MANILA - A luxury cruise ship with nearly 600 mostly American and European tourists was adrift in Philippine waters Saturday after an engine room fire that injured five crew, the coast guard said. The fire late Friday had been contained but it left the Azamara Quest without propulsion in calm waters in the Sulu Sea, the cruiseliner said. As a precaution, the captain had initially asked all passengers to prepare to leave the ship, but an evacuation was not necessary in the end, Azamara Club Cruises said on its website. "There were no injuries of guests reported and the atmosphere aboard is calm," it added.

The crew later restored power to one of the ship's engines, allowing the vessel to resume air conditioning, running water, plumbing and refrigeration.

Both the liner and the Philippine Coast Guard said the blaze caused smoke-related injuries to five crew members who were treated on board.

Philippine Coast Guard spokesman Algier Ricafrente told AFP the vessel was carrying 590 mostly American and European passengers and was manned with a 411-member crew.

Coast guard Ensign June Greanata told AFP by telephone from Puerto Princesa, the nearest Philippine port, that a Philippine Navy vessel had been sent to help the stricken vessel.

Doctors had decided none of the five injured crew needed to be airlifted to hospital on land, she added.

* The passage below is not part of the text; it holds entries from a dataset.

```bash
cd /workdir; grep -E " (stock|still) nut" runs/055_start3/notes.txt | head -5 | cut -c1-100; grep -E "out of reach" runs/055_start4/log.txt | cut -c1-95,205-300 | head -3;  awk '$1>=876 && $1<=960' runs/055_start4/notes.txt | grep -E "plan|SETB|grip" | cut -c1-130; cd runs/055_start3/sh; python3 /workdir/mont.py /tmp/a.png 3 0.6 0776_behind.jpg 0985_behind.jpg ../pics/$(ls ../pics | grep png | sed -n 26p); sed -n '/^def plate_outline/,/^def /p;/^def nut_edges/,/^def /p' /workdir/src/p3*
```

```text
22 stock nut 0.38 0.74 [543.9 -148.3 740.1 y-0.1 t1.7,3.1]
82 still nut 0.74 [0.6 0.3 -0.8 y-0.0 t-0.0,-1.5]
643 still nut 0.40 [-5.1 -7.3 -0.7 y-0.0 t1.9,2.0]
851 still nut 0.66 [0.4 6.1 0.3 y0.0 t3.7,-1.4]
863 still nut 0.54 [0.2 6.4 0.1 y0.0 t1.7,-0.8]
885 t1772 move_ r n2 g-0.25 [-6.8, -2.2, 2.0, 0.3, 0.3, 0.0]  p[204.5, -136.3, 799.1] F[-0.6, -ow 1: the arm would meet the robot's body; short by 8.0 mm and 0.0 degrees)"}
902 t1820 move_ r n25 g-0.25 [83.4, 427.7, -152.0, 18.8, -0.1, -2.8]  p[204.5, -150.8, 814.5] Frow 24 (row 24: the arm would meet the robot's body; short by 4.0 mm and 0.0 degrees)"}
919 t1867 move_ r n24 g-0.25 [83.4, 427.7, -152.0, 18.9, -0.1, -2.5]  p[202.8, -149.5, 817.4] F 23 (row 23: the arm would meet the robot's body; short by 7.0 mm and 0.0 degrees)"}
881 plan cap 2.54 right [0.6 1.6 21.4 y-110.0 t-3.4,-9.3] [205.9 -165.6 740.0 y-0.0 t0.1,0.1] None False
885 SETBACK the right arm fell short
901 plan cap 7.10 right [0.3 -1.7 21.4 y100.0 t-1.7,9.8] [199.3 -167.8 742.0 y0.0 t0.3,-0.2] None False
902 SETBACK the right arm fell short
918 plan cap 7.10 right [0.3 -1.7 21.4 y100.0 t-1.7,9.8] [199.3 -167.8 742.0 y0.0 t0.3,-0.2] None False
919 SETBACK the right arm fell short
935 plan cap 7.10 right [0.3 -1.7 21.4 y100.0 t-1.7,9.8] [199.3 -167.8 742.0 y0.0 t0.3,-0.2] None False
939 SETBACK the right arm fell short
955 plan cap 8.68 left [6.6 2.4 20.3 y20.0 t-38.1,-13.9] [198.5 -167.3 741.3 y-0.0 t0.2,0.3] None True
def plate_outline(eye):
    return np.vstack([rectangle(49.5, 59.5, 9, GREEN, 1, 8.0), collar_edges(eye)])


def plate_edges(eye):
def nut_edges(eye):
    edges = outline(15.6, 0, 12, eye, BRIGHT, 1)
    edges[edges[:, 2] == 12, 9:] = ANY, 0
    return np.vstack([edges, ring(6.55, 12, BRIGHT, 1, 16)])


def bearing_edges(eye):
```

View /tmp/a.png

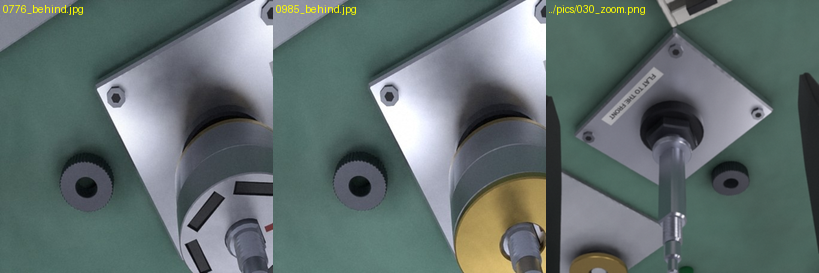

The nationalities of the injured crew members were not disclosed, although the Philippine transportation department said it was aware about 120 of them are Filipinos.

Calls by AFP to the cruiseliner's Asia offices in Singapore were not returned.

The Malta-flagged liner, described on its website as a 30,277-tonne vessel, said that due to the fire it would abort the voyage when it reaches the Malaysian port of Sandakan in Borneo.

"Engineers onboard Azamara Quest continue to work on restoring propulsion to the ship. Once they have restored the ship's propulsion, Azamara Quest will sail directly to Sandakan," it added.

The coast guard spokeswoman said its operators, Florida-based Royal Caribbean Cruises, also dispatched a salvage vessel to tow the stricken ship should its onboard engineers fail to get it up and running again.